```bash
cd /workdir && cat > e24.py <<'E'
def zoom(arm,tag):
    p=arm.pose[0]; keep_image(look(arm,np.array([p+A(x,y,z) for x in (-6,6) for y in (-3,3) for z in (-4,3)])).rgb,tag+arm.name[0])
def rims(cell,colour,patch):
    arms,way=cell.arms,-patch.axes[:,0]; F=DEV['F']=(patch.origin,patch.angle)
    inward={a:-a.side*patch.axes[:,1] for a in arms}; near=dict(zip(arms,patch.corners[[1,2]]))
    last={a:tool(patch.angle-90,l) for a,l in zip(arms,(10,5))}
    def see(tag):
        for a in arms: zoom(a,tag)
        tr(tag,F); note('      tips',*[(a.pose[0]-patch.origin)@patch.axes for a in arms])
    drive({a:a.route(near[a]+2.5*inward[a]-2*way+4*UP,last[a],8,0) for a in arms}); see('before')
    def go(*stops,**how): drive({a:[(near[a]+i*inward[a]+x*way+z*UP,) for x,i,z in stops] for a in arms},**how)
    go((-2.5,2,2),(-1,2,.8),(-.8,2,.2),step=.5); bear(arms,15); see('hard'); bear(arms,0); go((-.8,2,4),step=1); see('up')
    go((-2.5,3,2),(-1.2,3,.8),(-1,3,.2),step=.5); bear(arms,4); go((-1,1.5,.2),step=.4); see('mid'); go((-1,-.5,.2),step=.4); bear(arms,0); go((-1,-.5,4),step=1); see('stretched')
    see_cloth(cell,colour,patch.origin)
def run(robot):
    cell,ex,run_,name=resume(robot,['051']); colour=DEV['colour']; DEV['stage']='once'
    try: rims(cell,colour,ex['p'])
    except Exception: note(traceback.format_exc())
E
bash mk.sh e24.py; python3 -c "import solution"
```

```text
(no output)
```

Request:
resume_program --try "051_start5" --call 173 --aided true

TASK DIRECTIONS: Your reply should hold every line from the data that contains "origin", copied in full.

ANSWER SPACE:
    arms,way=cell.arms,-patch.axes[:,0]; F=DEV['F']=(patch.origin,patch.angle)
        tr(tag,F); note('      tips',*[(a.pose[0]-patch.origin)@patch.axes for a in arms])
    see_cloth(cell,colour,patch.origin)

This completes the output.